Si trattava certamente di un problema da risolvere ma anche in questo caso non poteva essere risolto con un corso sulle tecniche di vendita, per altro già realizzato in precedenza. In questo caso abbiamo affrontato il problema cercando di risolvere assieme ai consulenti la sfida comunicativa a partire dall’ambito di prodotti che intendevano sviluppare. Questo ha dato loro molta più sicurezza e ha ridotto in maniera significativa la resistenza al cambiamento
Un’ultima nota sulla messa a terra di questo cambiamento. Abbiamo parlato di un’azione su tre diversi livelli: strategico, manageriale e comunicativo. Sembra un impegno molto importante, certamente molto più impegnativo di due giornate di formazione. Facciamo due considerazioni un po’ brutali e poi vediamo di dare una risposta più articolata. Due giornate di formazione sono un piccolo impegno. Abbiamo valutato assieme all’azienda che non sarebbero servite a nulla. Se dopo questa valutazione congiunta si decidesse comunque di realizzarle, nessun problema. Ma toglierei dall’equazione il: “costa di più di due giornate di formazione” perché se è per questo costa di più anche di un sacco di spazzatura ma non per questo facciamo il confronto. La seconda considerazione brutale è banalmente questa: l’azienda ha deciso di investire in questa direzione per puro calcolo. Ha calcolato che se fossimo riusciti a creare il cambiamento desiderato, avrebbe recuperato l’investimento in sei mesi; nella peggiore delle ipotesi, in un anno.

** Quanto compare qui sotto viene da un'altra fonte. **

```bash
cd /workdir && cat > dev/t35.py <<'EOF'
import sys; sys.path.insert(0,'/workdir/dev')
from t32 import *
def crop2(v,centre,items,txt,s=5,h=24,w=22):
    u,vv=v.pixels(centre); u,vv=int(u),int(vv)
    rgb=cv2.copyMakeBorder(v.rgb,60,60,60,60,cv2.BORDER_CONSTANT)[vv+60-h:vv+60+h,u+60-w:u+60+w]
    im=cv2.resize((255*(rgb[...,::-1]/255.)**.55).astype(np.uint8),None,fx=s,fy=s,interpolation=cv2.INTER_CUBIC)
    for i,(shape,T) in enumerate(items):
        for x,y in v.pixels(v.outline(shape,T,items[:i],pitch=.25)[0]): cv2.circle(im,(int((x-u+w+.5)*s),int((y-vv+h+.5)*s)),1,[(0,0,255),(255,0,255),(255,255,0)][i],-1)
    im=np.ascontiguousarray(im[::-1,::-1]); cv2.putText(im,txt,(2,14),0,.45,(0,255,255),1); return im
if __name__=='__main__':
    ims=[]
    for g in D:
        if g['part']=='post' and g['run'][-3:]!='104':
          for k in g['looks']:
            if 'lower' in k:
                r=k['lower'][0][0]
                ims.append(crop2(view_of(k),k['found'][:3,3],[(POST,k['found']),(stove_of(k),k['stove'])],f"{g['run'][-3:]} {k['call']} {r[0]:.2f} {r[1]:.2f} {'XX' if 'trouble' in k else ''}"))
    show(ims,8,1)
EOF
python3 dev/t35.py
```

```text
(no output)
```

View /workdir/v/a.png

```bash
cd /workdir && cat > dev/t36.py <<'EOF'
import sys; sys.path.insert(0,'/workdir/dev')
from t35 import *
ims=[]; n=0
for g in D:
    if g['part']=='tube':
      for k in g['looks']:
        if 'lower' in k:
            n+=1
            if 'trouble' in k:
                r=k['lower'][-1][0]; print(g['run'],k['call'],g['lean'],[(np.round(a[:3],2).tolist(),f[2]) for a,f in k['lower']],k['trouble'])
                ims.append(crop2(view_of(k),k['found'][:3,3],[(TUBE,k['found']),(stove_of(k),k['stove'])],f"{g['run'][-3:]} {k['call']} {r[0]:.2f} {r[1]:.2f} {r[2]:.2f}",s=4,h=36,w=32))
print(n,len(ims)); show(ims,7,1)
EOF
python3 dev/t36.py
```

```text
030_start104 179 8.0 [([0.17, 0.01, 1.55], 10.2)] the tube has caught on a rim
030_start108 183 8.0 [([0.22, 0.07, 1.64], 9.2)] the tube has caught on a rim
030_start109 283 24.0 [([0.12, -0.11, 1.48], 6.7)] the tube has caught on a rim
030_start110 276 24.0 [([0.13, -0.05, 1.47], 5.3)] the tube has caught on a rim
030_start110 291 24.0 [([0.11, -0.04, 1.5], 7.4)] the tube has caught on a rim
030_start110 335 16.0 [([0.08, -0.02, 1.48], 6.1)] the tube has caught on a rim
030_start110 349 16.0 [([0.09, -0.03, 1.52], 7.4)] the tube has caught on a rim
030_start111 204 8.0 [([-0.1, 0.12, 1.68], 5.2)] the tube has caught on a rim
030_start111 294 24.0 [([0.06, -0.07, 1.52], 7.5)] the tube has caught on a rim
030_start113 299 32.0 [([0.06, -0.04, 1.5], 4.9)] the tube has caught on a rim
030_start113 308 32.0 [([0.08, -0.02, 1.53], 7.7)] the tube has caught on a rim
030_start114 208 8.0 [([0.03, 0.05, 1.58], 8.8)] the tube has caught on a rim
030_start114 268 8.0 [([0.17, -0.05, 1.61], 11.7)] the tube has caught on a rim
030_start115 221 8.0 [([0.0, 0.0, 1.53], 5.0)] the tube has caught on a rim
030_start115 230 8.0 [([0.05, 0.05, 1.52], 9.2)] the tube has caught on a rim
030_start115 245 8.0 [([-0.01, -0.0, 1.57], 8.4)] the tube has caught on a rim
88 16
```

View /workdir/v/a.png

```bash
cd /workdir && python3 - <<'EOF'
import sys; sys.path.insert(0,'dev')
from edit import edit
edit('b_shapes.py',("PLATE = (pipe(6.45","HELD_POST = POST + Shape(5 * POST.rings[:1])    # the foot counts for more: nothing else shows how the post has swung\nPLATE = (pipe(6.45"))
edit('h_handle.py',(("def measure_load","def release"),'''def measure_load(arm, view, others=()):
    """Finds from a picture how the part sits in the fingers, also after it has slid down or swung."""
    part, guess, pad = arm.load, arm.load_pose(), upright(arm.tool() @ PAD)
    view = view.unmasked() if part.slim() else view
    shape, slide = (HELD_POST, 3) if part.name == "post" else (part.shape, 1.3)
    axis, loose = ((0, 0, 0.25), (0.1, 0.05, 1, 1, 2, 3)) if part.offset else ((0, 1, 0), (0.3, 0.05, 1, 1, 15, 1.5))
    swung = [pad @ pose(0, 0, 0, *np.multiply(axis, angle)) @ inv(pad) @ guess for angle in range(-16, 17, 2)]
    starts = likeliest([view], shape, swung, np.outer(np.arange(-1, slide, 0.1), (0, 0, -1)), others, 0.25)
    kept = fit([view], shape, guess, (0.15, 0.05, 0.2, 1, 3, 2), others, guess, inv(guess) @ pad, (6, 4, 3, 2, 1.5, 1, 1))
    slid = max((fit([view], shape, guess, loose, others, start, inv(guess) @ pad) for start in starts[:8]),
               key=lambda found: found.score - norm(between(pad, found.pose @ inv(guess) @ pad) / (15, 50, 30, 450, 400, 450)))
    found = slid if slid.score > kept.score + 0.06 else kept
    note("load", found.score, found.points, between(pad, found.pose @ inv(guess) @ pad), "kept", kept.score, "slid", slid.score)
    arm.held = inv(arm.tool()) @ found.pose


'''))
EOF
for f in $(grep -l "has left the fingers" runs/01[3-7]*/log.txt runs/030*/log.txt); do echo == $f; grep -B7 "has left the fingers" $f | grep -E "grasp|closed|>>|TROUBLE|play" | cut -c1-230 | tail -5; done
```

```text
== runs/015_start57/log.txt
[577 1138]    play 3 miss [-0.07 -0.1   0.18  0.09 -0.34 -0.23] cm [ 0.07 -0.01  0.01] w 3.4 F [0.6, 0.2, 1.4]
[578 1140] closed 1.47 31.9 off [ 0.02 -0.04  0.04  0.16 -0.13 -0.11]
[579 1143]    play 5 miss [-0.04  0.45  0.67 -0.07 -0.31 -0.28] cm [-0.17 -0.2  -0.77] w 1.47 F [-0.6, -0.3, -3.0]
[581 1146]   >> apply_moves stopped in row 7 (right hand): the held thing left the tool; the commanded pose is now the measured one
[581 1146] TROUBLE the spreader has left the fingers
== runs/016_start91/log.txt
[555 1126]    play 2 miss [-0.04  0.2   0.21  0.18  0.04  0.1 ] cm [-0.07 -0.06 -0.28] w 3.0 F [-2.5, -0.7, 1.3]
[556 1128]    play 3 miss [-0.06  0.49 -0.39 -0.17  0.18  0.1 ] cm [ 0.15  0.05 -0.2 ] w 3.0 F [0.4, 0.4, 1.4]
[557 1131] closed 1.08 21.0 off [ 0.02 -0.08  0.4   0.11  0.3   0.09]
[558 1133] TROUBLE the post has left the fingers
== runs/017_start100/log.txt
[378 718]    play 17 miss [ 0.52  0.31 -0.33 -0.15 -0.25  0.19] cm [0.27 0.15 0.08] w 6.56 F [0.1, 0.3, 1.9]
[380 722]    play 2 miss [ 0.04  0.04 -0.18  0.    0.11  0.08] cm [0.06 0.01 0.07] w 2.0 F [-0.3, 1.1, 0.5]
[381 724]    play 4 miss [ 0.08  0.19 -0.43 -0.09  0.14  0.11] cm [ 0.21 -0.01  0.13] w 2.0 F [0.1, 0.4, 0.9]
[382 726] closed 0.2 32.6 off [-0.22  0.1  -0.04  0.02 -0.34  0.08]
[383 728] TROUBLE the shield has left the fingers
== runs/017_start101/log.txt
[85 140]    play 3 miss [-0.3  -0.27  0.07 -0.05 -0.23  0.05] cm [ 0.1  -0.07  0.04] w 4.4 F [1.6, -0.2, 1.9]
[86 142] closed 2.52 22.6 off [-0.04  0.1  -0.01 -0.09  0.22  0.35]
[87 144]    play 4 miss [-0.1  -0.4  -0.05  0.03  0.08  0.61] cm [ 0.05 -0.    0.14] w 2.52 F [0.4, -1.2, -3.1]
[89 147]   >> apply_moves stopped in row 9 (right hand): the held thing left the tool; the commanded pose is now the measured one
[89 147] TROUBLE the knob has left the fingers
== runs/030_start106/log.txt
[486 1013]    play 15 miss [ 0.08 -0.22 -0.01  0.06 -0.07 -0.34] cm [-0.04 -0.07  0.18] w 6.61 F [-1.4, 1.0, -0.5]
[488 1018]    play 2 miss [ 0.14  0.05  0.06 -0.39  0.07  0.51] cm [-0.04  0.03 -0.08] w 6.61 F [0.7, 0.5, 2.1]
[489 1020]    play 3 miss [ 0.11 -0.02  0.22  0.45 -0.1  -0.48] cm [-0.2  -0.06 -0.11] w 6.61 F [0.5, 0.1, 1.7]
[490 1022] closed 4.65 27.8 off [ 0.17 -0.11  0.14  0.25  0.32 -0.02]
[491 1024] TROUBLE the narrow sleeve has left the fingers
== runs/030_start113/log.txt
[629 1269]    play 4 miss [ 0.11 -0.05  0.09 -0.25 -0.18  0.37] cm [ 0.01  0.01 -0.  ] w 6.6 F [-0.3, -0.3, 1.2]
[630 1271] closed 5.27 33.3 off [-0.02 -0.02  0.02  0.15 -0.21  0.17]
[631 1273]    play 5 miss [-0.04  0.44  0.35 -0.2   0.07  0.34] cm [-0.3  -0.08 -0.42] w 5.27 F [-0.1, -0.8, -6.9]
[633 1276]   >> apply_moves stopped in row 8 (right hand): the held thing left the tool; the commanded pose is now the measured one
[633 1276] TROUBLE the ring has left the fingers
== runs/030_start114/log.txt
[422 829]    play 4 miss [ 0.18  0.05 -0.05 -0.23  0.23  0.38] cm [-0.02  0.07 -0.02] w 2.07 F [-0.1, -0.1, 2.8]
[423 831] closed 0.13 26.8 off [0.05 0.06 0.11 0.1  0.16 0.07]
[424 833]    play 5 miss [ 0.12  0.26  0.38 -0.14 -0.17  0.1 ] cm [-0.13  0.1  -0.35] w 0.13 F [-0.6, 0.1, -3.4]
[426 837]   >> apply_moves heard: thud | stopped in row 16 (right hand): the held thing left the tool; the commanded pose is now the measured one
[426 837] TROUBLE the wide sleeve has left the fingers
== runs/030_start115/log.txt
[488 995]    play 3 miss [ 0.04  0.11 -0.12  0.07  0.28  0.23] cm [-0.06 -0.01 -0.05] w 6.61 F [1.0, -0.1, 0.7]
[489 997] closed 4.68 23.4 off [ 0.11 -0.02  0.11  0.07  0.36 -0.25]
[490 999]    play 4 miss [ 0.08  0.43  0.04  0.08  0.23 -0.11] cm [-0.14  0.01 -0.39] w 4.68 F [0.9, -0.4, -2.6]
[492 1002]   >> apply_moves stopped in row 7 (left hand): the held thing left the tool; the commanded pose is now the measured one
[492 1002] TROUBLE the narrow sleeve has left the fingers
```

E adesso vediamo come rendere un percorso che è articolato per essere efficace, anche efficiente: procediamo in modo virale. Dal 2010, cioè da quando abbiamo elaborato il nostro primo modello di apprendimento organizzativo, realizziamo sempre progetti pilota selezionando assieme all’azienda le persone che possono aiutarci in questo intento. Il progetto pilota ha infatti anche la funzione di testare, con un budget limitato, la bontà di un approccio. Da un punto di vista di azione-ricerca, il progetto pilota è per noi il banco di prova dove affinare l’intervento e ottimizzarlo ancora di più in base alle informazioni che ne emergono. Ma è anche il primo passo per diffondere il cambiamento in maniera virale. Approfondiremo questo tema in altri articoli e rimandiamo comunque al lavoro del dott. Leandro Herrero.
Questo per dire, in sintesi, che le segretissime tecniche di vendita che possono davvero offrire uno sviluppo enorme ai risultati commerciali non esistono. Oppure esistono ma devono essere scoperte nelle pieghe della realtà, in quei dettagli unici che sembrano piccole cose, difficili da individuare per via dell’abitudine, ma che alla fine generano grandi cambiamenti. Il cambiamento è un processo di scoperta. La formazione che dà risultati è un processo di scoperta.